Sentry is the exception — reliability stats are read live from the Sentry API on demand and cached for about 10 minutes, so there's no nightly Sentry sync and figures may lag Sentry by up to that cache window.
Is there a way to exclude certain GitLab groups or projects?
Exclusion happens at the people level, not the group level. If you don't want someone included, deselect them in the people picker. TeamEye only stores metadata for selected visible teammates. Activity from people who are not selected is ignored.
What happens when someone leaves the team?

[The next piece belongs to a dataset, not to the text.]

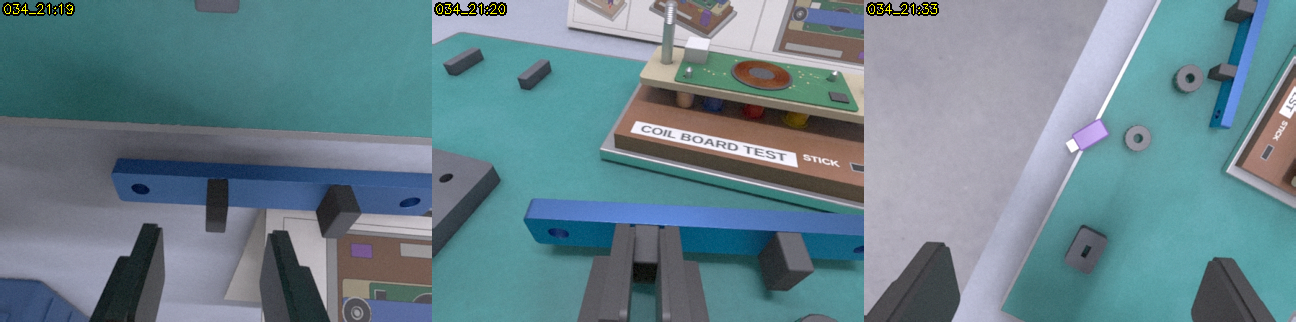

Remove them from Setup → People. Their historical operational data can remain available for reports, but they stop appearing in future daily briefings and risk summaries.
Where are credentials stored?
All tokens, API keys, and secrets are encrypted at rest under your workspace's isolated options store. Credentials are never shared across workspaces and are never logged or sent to third parties.
How do I disconnect an integration?
Go to Setup and click Disconnect next to the relevant integration. All stored credentials for that integration are deleted immediately. Historical data synced before disconnection is retained.